En medio del desasosiego generalizado que provocó en Tlaxcala la secularización, el obispo Palafox trató de dar algún tipo de recompensas. Una de ellas fue la disposición de que los nuevos curas aprendieran las lenguas indígenas para que pudieran atenderlos como lo hacían los frailes. Otra fue ordenar la construcción, a costa del propio obispo, de un nuevo templo en San Miguel del Milagro; santuario por el que Palafox tuvo especial devoción y el cual visitó personalmente. Según la tradición, en ese lugar, ubicado entre Nativitas y Cacaxtla, en 1631 se había aparecido en dos ocasiones el arcángel san Miguel a un indio de nombre Diego Lázaro. A semejanza de la aparición mariana sucedida en Ocotlán, aquí también medió una fuente de agua milagrosa que curó a enfermos atacados por la peste. Pero a diferencia de la petición formulada por la Virgen, san Miguel pidió al indio dar aviso al obispo y no a los franciscanos; hecho muy sintomático en virtud del conflicto intereclesiástico que entonces reinaba en Tlaxcala.
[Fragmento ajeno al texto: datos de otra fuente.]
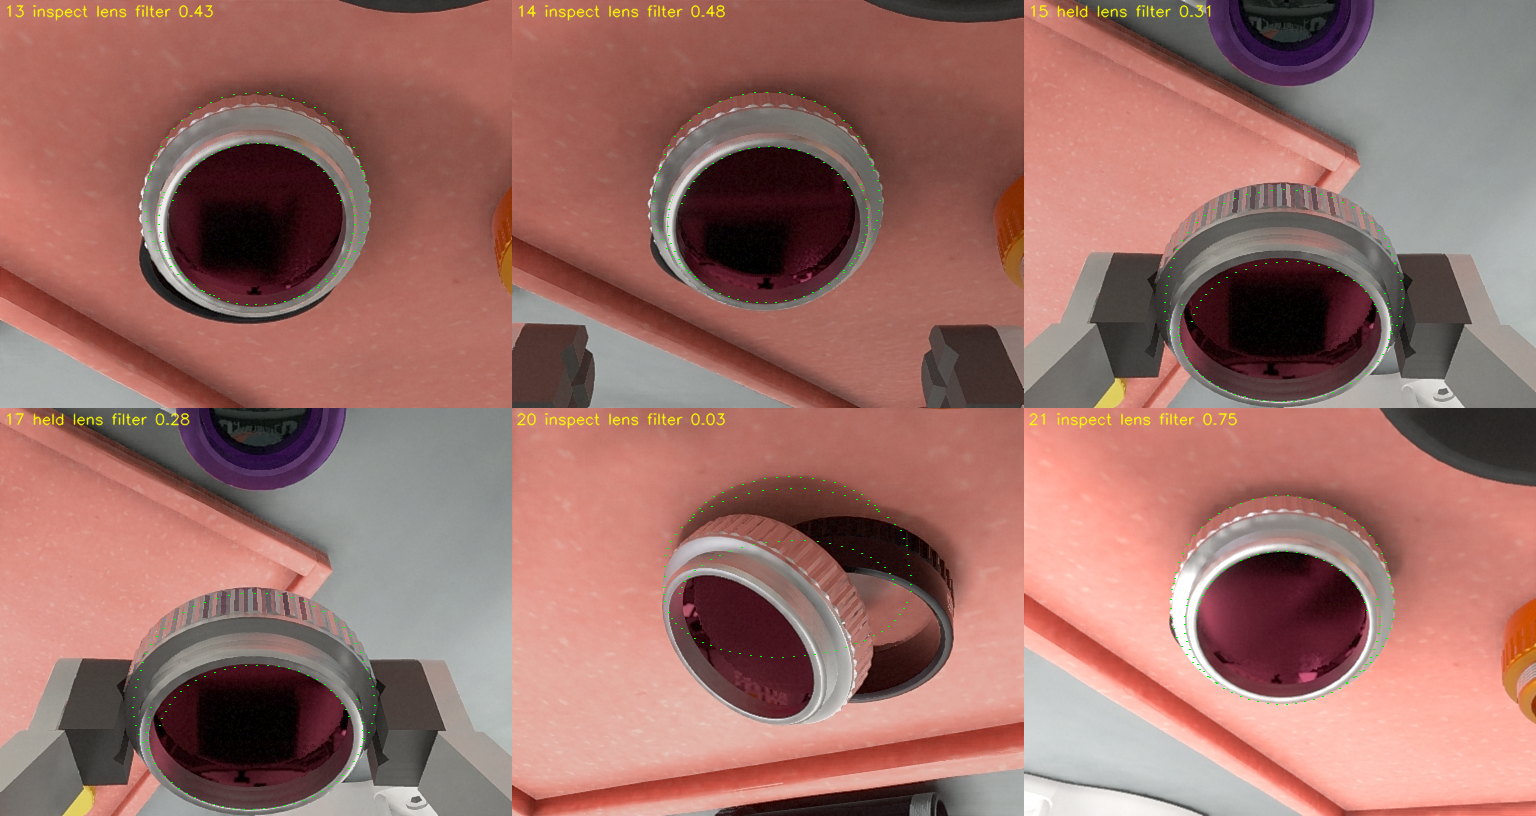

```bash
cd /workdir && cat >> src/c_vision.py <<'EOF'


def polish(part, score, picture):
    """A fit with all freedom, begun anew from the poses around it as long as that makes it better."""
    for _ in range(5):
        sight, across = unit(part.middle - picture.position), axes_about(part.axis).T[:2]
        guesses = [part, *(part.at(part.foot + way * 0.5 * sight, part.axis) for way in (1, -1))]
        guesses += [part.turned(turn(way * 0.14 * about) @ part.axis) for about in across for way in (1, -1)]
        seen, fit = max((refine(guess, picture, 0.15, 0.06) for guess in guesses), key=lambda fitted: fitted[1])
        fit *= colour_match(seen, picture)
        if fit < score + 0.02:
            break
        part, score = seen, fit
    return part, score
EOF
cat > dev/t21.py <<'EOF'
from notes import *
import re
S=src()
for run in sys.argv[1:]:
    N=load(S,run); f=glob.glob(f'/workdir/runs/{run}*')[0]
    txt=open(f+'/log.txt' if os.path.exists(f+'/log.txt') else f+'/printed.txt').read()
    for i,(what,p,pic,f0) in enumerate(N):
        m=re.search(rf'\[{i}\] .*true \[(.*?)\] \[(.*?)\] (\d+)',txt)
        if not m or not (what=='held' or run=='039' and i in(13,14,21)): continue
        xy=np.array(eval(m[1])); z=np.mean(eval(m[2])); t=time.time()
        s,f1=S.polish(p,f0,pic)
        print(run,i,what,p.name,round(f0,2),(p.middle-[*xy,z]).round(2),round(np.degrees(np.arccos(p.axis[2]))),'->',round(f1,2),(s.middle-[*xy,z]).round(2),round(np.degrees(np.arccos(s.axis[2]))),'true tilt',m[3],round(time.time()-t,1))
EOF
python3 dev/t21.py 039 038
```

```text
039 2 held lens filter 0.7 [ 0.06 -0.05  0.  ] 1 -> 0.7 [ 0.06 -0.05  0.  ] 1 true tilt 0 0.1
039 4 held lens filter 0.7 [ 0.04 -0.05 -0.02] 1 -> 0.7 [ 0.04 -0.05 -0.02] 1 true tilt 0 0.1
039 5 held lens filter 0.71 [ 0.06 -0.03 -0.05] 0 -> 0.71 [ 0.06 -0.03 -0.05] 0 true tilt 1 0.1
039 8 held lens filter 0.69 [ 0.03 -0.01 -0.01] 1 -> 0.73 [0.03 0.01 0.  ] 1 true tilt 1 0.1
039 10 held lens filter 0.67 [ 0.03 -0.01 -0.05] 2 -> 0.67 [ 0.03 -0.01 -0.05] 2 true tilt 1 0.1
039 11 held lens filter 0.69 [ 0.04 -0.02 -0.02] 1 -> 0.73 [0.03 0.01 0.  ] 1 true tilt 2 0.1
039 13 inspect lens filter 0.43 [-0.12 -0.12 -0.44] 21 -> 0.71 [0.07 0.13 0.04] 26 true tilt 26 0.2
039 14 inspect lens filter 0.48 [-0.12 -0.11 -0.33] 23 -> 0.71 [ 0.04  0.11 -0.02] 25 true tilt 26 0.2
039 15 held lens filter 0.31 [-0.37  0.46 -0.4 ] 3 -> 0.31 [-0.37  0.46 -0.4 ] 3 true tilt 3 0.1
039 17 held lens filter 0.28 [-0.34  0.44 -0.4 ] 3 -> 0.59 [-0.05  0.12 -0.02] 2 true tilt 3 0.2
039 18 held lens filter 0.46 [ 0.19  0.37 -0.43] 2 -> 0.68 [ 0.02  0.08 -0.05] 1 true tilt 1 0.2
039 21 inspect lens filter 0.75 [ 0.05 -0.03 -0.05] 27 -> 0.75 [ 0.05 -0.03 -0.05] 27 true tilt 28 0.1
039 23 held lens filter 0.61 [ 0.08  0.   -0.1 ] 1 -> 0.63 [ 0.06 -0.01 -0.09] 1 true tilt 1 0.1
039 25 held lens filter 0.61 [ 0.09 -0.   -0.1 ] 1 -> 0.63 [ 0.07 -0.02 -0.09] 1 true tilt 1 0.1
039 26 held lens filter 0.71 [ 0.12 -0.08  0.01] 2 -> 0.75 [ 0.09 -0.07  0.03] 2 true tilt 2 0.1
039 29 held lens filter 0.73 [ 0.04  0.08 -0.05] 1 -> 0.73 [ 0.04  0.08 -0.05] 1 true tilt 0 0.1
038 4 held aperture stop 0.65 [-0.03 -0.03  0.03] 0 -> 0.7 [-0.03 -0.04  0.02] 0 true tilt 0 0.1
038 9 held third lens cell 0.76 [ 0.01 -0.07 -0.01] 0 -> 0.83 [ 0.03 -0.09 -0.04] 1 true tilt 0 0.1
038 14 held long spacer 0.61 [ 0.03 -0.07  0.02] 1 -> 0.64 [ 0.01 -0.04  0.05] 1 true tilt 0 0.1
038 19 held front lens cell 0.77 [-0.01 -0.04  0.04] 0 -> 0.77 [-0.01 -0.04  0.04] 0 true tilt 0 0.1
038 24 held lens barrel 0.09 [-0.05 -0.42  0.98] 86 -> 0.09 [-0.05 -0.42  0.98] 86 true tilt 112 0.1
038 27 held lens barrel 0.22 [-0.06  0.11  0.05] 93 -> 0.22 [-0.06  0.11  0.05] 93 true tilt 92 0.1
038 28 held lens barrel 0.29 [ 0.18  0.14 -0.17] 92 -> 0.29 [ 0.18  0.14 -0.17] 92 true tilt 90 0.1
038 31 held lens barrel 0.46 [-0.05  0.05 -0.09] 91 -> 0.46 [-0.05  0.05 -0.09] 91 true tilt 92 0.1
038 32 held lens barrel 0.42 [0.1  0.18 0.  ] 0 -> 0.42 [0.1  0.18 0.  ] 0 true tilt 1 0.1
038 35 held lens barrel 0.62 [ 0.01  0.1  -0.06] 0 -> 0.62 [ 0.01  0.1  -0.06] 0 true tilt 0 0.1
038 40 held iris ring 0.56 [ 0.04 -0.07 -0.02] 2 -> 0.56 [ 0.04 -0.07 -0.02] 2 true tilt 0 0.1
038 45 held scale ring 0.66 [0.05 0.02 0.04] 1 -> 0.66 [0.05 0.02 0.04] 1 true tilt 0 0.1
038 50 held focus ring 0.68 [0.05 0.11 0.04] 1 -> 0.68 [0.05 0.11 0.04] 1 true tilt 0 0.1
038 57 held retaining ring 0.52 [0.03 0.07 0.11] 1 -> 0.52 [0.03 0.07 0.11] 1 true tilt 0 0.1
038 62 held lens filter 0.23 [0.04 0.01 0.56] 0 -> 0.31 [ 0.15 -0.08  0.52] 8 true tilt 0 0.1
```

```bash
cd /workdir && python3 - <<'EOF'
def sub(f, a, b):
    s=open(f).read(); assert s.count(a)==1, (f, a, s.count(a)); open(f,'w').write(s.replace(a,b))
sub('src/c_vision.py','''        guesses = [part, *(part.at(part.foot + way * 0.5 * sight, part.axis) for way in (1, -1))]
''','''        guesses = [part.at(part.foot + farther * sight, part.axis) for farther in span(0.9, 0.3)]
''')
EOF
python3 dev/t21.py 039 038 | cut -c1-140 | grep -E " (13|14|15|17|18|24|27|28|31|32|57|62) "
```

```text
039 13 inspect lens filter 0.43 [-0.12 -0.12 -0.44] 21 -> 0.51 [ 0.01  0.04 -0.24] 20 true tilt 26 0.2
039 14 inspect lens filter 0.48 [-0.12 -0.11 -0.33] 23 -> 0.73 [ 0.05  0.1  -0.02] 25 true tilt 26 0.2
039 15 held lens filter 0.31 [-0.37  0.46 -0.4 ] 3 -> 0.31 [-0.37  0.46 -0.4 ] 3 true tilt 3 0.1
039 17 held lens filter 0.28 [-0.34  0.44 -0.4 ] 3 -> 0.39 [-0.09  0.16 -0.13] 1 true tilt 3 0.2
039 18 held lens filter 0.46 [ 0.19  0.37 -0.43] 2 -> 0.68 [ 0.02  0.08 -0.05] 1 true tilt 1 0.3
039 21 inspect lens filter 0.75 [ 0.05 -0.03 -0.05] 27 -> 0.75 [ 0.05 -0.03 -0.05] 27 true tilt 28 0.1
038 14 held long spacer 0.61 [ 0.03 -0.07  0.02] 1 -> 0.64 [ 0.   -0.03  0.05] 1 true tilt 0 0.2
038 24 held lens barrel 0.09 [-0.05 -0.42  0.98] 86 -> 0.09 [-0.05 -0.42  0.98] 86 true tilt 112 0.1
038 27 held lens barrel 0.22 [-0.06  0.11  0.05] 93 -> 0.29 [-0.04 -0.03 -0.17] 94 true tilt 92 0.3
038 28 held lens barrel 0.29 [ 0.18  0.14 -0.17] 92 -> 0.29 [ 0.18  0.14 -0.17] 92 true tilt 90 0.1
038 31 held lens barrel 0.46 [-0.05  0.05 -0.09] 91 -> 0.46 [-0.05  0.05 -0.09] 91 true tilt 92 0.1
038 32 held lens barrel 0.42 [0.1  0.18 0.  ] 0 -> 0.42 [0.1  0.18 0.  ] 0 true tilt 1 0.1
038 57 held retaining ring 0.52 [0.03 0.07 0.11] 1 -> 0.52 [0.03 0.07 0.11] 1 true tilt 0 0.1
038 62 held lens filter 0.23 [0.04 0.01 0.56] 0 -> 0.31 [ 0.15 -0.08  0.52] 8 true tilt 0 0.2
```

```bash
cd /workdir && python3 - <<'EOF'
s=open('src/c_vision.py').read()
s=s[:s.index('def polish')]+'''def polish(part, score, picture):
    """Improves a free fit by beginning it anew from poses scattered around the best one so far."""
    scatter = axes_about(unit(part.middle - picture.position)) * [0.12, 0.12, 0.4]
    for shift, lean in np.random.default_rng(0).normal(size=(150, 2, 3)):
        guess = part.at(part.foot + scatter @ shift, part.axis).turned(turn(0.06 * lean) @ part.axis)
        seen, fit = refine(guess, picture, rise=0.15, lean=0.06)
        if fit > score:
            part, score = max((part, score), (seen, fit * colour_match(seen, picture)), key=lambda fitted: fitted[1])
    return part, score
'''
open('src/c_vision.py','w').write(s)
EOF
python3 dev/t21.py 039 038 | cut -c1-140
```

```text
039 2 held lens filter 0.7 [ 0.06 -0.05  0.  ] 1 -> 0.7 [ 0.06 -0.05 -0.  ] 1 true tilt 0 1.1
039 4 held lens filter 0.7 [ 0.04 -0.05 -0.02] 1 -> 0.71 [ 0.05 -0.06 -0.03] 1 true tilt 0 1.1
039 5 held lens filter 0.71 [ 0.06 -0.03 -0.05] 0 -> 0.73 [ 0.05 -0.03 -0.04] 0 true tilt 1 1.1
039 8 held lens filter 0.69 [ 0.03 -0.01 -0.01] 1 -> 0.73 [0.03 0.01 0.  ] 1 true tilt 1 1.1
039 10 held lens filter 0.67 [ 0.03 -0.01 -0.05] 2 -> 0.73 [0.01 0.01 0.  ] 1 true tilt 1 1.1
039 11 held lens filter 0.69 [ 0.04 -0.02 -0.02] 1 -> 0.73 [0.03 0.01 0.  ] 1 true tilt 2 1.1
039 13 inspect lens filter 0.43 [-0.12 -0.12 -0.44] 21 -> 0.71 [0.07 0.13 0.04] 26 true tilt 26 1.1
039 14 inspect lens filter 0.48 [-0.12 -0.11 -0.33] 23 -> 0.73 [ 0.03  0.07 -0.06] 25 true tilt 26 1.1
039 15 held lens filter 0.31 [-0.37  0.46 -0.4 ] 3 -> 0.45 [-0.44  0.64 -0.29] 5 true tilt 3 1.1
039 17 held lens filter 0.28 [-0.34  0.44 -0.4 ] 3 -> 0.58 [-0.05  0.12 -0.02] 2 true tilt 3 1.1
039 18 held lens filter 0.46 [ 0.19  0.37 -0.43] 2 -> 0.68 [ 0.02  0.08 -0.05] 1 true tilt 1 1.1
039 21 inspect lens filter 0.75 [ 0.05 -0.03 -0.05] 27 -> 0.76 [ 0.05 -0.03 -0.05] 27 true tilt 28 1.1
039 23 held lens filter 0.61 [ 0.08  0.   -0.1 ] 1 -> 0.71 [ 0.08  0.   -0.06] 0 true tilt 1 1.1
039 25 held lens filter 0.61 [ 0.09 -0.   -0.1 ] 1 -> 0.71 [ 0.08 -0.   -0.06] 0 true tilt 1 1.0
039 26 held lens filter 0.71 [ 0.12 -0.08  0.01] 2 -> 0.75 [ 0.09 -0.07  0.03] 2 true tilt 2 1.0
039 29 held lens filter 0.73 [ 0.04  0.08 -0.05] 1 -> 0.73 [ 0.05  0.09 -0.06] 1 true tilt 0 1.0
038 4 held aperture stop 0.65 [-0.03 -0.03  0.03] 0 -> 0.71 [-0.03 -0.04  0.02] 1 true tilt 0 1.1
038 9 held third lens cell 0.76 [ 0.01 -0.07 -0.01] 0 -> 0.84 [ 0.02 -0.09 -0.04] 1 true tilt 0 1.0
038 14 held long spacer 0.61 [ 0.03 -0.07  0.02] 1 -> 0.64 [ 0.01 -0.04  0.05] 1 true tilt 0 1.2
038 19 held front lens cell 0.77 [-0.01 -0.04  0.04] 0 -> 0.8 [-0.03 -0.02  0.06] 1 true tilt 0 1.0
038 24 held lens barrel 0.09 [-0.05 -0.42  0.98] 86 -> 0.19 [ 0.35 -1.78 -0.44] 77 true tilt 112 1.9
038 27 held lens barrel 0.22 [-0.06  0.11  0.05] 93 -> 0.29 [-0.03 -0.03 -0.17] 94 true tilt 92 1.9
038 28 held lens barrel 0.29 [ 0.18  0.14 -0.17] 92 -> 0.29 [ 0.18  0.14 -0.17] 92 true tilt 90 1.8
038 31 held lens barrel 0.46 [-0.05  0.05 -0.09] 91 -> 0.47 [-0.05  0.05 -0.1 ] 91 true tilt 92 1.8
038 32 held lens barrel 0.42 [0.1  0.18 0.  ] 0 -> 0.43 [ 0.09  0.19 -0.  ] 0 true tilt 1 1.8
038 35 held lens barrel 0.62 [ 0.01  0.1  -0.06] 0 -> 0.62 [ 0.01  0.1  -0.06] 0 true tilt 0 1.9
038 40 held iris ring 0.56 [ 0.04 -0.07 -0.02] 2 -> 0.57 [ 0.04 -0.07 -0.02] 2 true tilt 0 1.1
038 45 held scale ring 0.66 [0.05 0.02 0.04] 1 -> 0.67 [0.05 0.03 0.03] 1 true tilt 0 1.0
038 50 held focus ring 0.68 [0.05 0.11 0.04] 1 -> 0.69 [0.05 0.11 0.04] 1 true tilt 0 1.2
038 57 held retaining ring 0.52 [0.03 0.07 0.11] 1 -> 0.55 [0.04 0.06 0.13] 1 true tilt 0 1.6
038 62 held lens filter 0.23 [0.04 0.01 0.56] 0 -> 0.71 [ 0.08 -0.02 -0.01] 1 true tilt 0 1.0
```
Finalmente, la Iglesia jerárquica reconoció ambas devociones: la de Ocotlán y la de San Miguel, y pronto puso los dos santuarios bajo la administración del clero secular, centralizando así bajo su poder dos de los cultos más importantes de Tlaxcala.
Tras la borrasca vino la calma. Para principios del siglo XVIII la secularización estaba completamente asentada y los conflictos reducidos al mínimo. Los franciscanos reconocieron la autoridad episcopal poblana y el clero secular acabó respetando en mucho la organización interna de las doctrinas, sus respectivas ermitas, devociones y fiestas, así como la organización socioreligiosa de las corporaciones indígenas.
Estos cambios ocurridos en el campo de lo religioso venían a sumarse a los muchos otros que Tlaxcala vivió a lo largo del periodo virreinal. Uno de los pocos aspectos que permaneció con relativa estabilidad era el referido a su privilegio de pueblo realengo. Pese a las muchas vicisitudes por las que atravesó esta virtual autonomía, Tlaxcala la había salvaguardado como parte de su identidad cultural e histórica. De ahí que no sería fácil enfrentarse a los nuevos cambios que se estaban gestando al estallar el movimiento de independencia.